Y Leny, ni corta ni perezosa, hacía con las manos los movimientos de quien despliega una larga tela, y luego, con una tijera imaginaria, iba cortando, cortando, cortando

(parecía que nunca iría a acabar de cortar), a veces mientras yo decía lo que se acostumbraba decir en una circunstancia como ésa: "Resulta que quiero deshacerme ya de la sábana vieja. Mi marido me ha dado dinero pues cobró lo que le debía el vecino por la venta de un cerdo ..."
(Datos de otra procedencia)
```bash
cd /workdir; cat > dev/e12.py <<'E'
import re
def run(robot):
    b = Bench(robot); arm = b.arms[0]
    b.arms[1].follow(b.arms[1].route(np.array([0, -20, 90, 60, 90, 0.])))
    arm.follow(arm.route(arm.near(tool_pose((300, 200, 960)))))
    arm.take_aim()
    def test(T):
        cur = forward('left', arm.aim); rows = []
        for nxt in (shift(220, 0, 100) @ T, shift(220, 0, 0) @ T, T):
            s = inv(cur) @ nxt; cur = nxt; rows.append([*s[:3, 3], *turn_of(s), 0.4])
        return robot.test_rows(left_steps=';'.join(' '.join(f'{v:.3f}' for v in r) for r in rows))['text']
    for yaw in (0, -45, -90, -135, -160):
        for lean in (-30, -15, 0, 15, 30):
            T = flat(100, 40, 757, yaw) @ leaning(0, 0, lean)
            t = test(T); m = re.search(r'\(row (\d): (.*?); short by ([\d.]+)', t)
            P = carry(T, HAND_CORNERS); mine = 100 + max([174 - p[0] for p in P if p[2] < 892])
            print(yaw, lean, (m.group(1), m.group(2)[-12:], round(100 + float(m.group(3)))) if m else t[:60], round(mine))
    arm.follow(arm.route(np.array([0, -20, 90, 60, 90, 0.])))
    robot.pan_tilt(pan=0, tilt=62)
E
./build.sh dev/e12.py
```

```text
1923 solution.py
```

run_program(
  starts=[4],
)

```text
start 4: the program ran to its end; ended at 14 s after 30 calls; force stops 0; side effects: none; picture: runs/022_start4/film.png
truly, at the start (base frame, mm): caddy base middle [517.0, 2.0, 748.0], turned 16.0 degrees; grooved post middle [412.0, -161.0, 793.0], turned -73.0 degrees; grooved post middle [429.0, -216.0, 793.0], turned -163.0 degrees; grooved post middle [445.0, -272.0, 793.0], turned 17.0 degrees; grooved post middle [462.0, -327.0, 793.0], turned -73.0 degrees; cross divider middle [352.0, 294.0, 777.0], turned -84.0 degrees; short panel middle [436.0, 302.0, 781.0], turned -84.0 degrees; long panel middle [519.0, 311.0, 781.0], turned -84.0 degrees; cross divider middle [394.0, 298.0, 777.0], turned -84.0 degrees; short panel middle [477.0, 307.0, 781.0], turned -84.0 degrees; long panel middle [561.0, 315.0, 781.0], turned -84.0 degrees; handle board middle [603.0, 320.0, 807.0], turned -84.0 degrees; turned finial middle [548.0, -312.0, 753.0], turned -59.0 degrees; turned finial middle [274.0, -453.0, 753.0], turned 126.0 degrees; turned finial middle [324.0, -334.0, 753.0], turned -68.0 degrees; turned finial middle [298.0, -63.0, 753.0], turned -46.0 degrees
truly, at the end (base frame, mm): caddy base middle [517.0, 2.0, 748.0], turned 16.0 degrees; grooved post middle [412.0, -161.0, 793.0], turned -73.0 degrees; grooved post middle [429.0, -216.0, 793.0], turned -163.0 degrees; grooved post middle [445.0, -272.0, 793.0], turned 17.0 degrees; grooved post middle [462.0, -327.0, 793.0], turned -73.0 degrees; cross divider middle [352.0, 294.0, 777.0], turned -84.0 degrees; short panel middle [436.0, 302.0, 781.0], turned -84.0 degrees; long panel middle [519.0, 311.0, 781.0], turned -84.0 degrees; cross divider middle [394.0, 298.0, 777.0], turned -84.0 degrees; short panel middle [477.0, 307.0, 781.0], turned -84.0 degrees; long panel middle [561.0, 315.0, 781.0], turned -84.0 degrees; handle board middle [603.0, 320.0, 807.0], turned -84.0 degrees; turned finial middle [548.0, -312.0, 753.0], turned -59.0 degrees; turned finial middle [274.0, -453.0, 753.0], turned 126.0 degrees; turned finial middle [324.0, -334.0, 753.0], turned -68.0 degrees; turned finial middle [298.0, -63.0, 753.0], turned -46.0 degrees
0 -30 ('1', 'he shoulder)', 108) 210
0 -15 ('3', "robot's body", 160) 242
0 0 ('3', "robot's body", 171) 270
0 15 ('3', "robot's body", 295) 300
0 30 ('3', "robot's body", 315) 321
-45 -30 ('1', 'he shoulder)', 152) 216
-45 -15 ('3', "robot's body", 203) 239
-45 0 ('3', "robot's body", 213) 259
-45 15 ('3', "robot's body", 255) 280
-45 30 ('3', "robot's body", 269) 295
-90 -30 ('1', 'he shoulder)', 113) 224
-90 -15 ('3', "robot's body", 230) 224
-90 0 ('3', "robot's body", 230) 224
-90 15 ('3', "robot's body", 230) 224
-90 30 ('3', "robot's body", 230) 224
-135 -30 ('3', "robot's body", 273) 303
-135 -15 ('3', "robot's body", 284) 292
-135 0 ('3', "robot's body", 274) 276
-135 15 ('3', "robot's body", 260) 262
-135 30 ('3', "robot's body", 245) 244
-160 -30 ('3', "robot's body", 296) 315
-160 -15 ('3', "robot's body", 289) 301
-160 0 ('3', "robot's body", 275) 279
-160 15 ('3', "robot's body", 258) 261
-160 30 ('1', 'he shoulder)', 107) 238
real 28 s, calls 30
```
Me quería mucho. Claro que a menudo teníamos grandes peleas. Nuestra madre no intervenía, no intentaba siquiera poner un cese a nuestras riñas, pues estaba como siempre, es decir, en cierto estado de suspensión, de distrac­ción. Sin embargo, su gran corazón le decía a mi hermana que aunque yo fuera la culpable de nuestra confrontación, debía darme un beso en la mejilla y echar tierra sobre nues­tros gritos de pequeñas niñas histéricas.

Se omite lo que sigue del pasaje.